All hospitals that provide maternity services should implement a standing perinatal subcommittee in charge of disaster preparedness, which can be mobilized quickly in the event of an emergency, according to new recommendations from The American College of Obstetricians and Gynecologists (ACOG). The committee opinion offers recommendations for hospital disaster preparedness for obstetricians and facilities providing maternity care. Among the additional ACOG recommendations:

  • All hospitals should be familiar with the ACOG and Society for Maternal–Fetal Medicine (SMFM) levels of maternal care designations and should have integrated regional referral networks based on these levels.
  • Hospitals with maternity services should develop specific strategies for stabilizing and transporting obstetric patients, managing surge capacity and the need for consultative services, sheltering-in-place, and incorporating regional facilities that do not provide maternity services.
  • Disaster preparedness may include a designated obstetric team that can be called upon in an emergency setting or implemented as part of a planned evacuation.
  • Communication strategies should include back-up broadcast systems.
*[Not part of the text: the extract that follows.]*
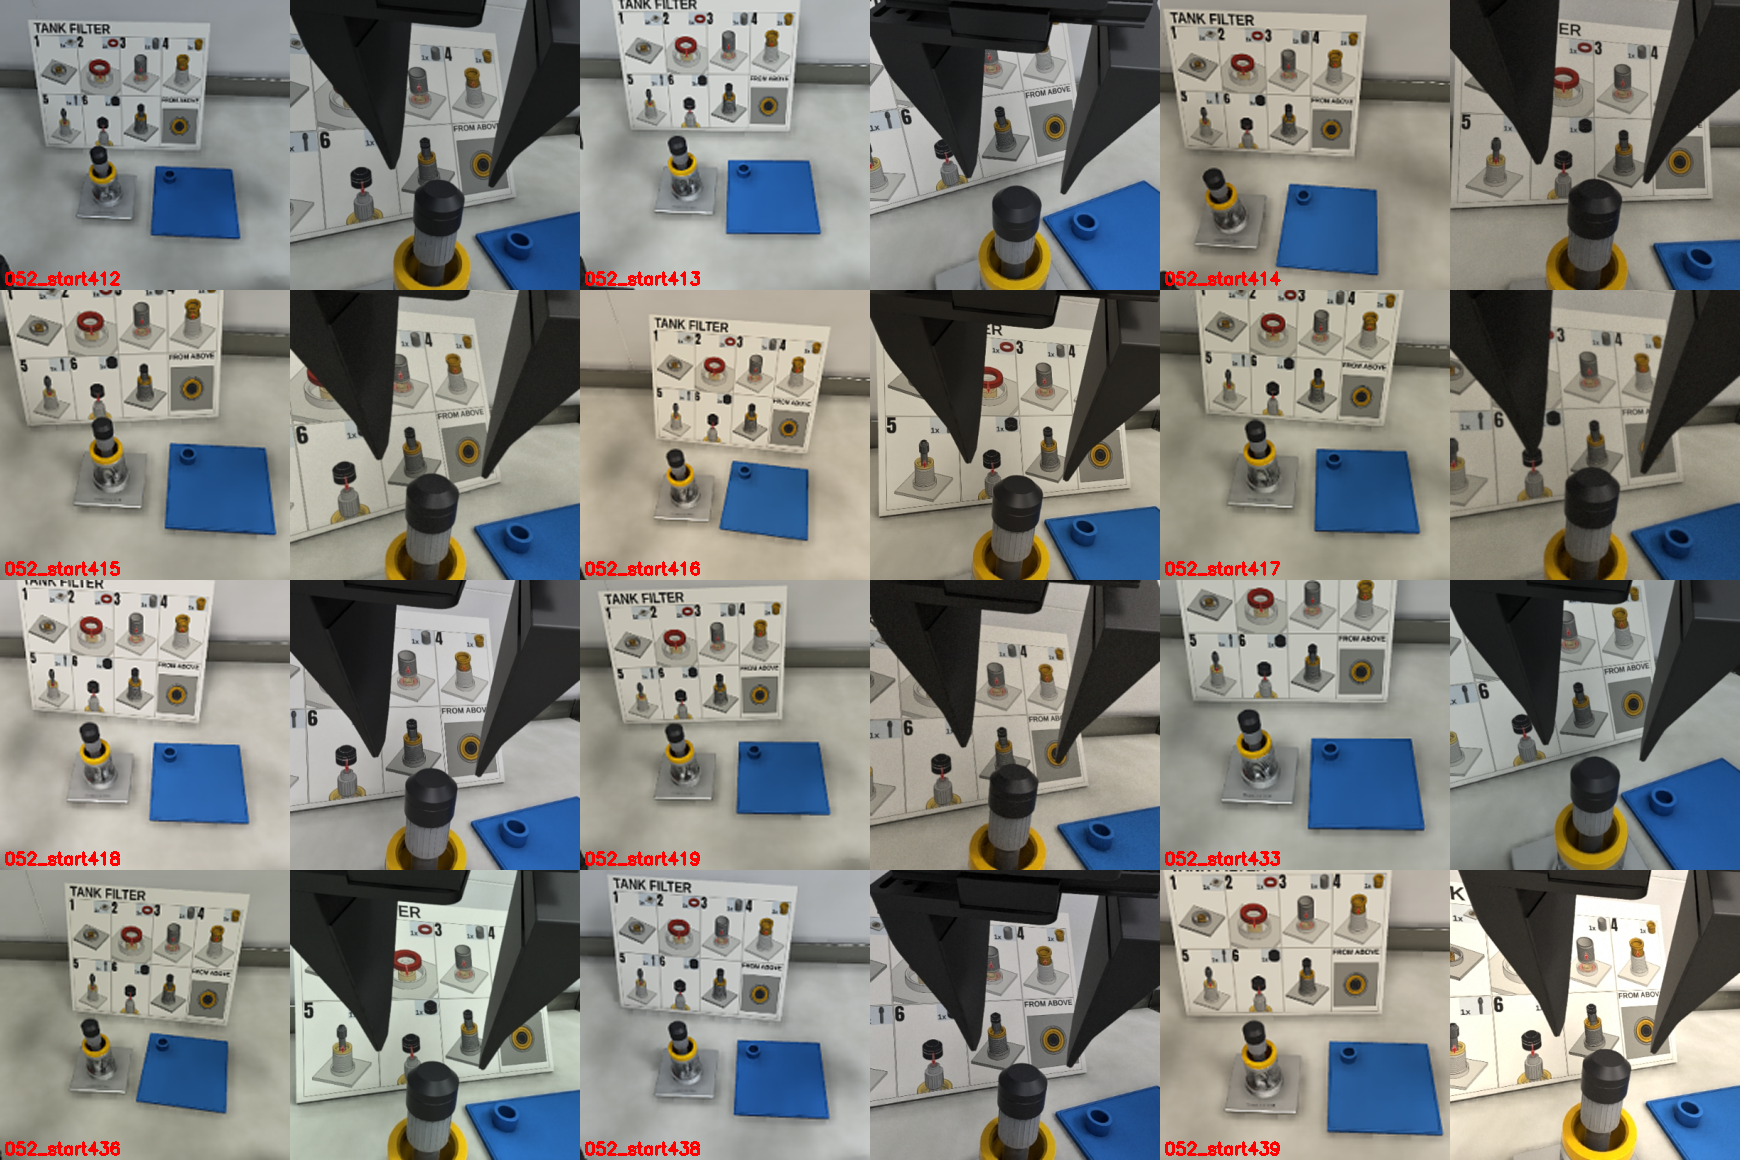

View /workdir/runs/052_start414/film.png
  • Obstetric units should have a designated safe location for laboring patients who cannot be transported because of imminent delivery.
  • Ensuring that the woman and her infant are transported together is a vital element of disaster planning.
  • Obstetricians and other obstetric care providers should consider the option of altering obstetric services to function with less resource use.


Hospital disaster preparedness for obstetricians and facilities providing maternity care. Committee Opinion No. 726. American College of Obstetricians and Gynecologists. Obstet Gynecol. 2017;130:e291–7.